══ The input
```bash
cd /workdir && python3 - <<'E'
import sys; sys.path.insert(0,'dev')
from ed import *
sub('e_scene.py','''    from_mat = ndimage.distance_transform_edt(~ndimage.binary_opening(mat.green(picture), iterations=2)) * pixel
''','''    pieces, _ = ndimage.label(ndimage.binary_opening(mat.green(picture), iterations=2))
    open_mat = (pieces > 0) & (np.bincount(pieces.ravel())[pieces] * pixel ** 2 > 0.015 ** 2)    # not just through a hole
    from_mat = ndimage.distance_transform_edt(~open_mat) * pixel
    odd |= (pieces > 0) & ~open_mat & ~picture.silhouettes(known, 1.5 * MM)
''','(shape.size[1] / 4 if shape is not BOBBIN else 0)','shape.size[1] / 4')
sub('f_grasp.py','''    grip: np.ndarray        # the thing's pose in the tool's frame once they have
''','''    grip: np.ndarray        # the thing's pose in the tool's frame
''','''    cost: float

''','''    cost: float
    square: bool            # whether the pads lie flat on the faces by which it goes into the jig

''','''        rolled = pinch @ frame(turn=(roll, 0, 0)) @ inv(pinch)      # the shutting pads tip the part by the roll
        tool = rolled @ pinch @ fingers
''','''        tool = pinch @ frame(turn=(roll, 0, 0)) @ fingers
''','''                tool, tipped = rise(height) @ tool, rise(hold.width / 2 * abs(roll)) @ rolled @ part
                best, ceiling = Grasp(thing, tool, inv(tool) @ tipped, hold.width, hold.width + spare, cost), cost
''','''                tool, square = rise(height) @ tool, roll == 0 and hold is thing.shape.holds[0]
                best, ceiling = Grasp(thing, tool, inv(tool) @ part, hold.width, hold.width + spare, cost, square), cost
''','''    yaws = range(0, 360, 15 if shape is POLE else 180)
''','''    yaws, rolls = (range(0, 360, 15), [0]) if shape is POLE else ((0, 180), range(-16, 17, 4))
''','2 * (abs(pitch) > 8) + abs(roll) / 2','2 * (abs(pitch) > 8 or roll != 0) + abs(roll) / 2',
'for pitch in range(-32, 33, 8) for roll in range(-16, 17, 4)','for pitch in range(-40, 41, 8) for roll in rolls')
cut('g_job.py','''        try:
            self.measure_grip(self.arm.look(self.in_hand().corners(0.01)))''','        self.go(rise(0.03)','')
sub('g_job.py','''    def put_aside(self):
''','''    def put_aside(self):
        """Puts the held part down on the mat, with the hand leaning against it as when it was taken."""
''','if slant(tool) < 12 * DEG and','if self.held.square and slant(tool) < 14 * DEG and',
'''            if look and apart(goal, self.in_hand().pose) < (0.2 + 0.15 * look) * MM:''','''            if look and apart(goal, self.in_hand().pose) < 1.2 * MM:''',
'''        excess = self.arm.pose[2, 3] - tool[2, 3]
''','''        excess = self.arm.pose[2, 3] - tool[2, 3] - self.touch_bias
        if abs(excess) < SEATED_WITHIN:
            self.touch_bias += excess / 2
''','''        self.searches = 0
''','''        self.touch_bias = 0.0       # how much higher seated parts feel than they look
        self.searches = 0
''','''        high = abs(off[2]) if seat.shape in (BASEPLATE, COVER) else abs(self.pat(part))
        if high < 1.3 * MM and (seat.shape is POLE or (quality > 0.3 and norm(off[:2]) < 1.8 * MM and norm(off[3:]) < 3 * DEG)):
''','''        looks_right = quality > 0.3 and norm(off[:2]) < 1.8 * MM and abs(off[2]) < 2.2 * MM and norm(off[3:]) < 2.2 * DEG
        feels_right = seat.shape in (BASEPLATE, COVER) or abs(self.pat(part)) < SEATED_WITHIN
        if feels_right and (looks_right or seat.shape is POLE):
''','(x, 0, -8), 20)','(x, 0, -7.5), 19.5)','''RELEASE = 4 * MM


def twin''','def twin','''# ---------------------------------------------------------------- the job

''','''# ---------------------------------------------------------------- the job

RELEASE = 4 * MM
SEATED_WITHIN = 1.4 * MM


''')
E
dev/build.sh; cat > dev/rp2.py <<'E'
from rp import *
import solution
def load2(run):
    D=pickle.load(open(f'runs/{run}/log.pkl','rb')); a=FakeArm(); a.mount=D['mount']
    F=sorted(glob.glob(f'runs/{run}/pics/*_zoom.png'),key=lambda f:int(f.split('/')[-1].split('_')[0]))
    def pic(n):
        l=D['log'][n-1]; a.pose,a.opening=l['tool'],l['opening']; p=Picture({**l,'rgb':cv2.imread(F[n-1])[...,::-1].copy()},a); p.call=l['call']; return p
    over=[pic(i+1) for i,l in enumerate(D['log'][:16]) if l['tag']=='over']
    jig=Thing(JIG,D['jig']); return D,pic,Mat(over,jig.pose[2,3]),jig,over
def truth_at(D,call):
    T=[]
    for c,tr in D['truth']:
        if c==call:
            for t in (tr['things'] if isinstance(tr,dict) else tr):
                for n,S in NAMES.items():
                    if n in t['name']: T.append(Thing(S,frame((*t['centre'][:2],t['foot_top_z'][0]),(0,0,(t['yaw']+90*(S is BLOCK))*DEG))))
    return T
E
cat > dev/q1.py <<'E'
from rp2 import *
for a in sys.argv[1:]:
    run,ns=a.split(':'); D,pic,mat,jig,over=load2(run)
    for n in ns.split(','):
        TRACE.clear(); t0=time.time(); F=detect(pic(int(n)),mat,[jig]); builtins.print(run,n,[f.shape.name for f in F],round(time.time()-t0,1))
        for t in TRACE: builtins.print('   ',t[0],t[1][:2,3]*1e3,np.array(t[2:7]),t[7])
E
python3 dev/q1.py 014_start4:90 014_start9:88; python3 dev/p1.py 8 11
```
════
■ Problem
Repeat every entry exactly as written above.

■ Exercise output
```bash
cd /workdir && python3 - <<'E'
import sys; sys.path.insert(0,'dev')
from ed import *
sub('e_scene.py','''    from_mat = ndimage.distance_transform_edt(~ndimage.binary_opening(mat.green(picture), iterations=2)) * pixel
''','''    pieces, _ = ndimage.label(ndimage.binary_opening(mat.green(picture), iterations=2))
    open_mat = (pieces > 0) & (np.bincount(pieces.ravel())[pieces] * pixel ** 2 > 0.015 ** 2)    # not just through a hole
    from_mat = ndimage.distance_transform_edt(~open_mat) * pixel
    odd |= (pieces > 0) & ~open_mat & ~picture.silhouettes(known, 1.5 * MM)
''','(shape.size[1] / 4 if shape is not BOBBIN else 0)','shape.size[1] / 4')
sub('f_grasp.py','''    grip: np.ndarray        # the thing's pose in the tool's frame once they have
''','''    grip: np.ndarray        # the thing's pose in the tool's frame
''','''    cost: float

''','''    cost: float
    square: bool            # whether the pads lie flat on the faces by which it goes into the jig

''','''        rolled = pinch @ frame(turn=(roll, 0, 0)) @ inv(pinch)      # the shutting pads tip the part by the roll
        tool = rolled @ pinch @ fingers
''','''        tool = pinch @ frame(turn=(roll, 0, 0)) @ fingers
''','''                tool, tipped = rise(height) @ tool, rise(hold.width / 2 * abs(roll)) @ rolled @ part
                best, ceiling = Grasp(thing, tool, inv(tool) @ tipped, hold.width, hold.width + spare, cost), cost
''','''                tool, square = rise(height) @ tool, roll == 0 and hold is thing.shape.holds[0]
                best, ceiling = Grasp(thing, tool, inv(tool) @ part, hold.width, hold.width + spare, cost, square), cost
''','''    yaws = range(0, 360, 15 if shape is POLE else 180)
''','''    yaws, rolls = (range(0, 360, 15), [0]) if shape is POLE else ((0, 180), range(-16, 17, 4))
''','2 * (abs(pitch) > 8) + abs(roll) / 2','2 * (abs(pitch) > 8 or roll != 0) + abs(roll) / 2',
'for pitch in range(-32, 33, 8) for roll in range(-16, 17, 4)','for pitch in range(-40, 41, 8) for roll in rolls')
cut('g_job.py','''        try:
            self.measure_grip(self.arm.look(self.in_hand().corners(0.01)))''','        self.go(rise(0.03)','')
sub('g_job.py','''    def put_aside(self):
''','''    def put_aside(self):
        """Puts the held part down on the mat, with the hand leaning against it as when it was taken."""
''','if slant(tool) < 12 * DEG and','if self.held.square and slant(tool) < 14 * DEG and',
'''            if look and apart(goal, self.in_hand().pose) < (0.2 + 0.15 * look) * MM:''','''            if look and apart(goal, self.in_hand().pose) < 1.2 * MM:''',
'''        excess = self.arm.pose[2, 3] - tool[2, 3]
''','''        excess = self.arm.pose[2, 3] - tool[2, 3] - self.touch_bias
        if abs(excess) < SEATED_WITHIN:
            self.touch_bias += excess / 2
''','''        self.searches = 0
''','''        self.touch_bias = 0.0       # how much higher seated parts feel than they look
        self.searches = 0
''','''        high = abs(off[2]) if seat.shape in (BASEPLATE, COVER) else abs(self.pat(part))
        if high < 1.3 * MM and (seat.shape is POLE or (quality > 0.3 and norm(off[:2]) < 1.8 * MM and norm(off[3:]) < 3 * DEG)):
''','''        looks_right = quality > 0.3 and norm(off[:2]) < 1.8 * MM and abs(off[2]) < 2.2 * MM and norm(off[3:]) < 2.2 * DEG
        feels_right = seat.shape in (BASEPLATE, COVER) or abs(self.pat(part)) < SEATED_WITHIN
        if feels_right and (looks_right or seat.shape is POLE):
''','(x, 0, -8), 20)','(x, 0, -7.5), 19.5)','''RELEASE = 4 * MM


def twin''','def twin','''# ---------------------------------------------------------------- the job

''','''# ---------------------------------------------------------------- the job

RELEASE = 4 * MM
SEATED_WITHIN = 1.4 * MM


''')
E
dev/build.sh; cat > dev/rp2.py <<'E'
from rp import *
import solution
def load2(run):
    D=pickle.load(open(f'runs/{run}/log.pkl','rb')); a=FakeArm(); a.mount=D['mount']
    F=sorted(glob.glob(f'runs/{run}/pics/*_zoom.png'),key=lambda f:int(f.split('/')[-1].split('_')[0]))
    def pic(n):
        l=D['log'][n-1]; a.pose,a.opening=l['tool'],l['opening']; p=Picture({**l,'rgb':cv2.imread(F[n-1])[...,::-1].copy()},a); p.call=l['call']; return p
    over=[pic(i+1) for i,l in enumerate(D['log'][:16]) if l['tag']=='over']
    jig=Thing(JIG,D['jig']); return D,pic,Mat(over,jig.pose[2,3]),jig,over
def truth_at(D,call):
    T=[]
    for c,tr in D['truth']:
        if c==call:
            for t in (tr['things'] if isinstance(tr,dict) else tr):
                for n,S in NAMES.items():
                    if n in t['name']: T.append(Thing(S,frame((*t['centre'][:2],t['foot_top_z'][0]),(0,0,(t['yaw']+90*(S is BLOCK))*DEG))))
    return T
E
cat > dev/q1.py <<'E'
from rp2 import *
for a in sys.argv[1:]:
    run,ns=a.split(':'); D,pic,mat,jig,over=load2(run)
    for n in ns.split(','):
        TRACE.clear(); t0=time.time(); F=detect(pic(int(n)),mat,[jig]); builtins.print(run,n,[f.shape.name for f in F],round(time.time()-t0,1))
        for t in TRACE: builtins.print('   ',t[0],t[1][:2,3]*1e3,np.array(t[2:7]),t[7])
E
python3 dev/q1.py 014_start4:90 014_start9:88; python3 dev/p1.py 8 11
```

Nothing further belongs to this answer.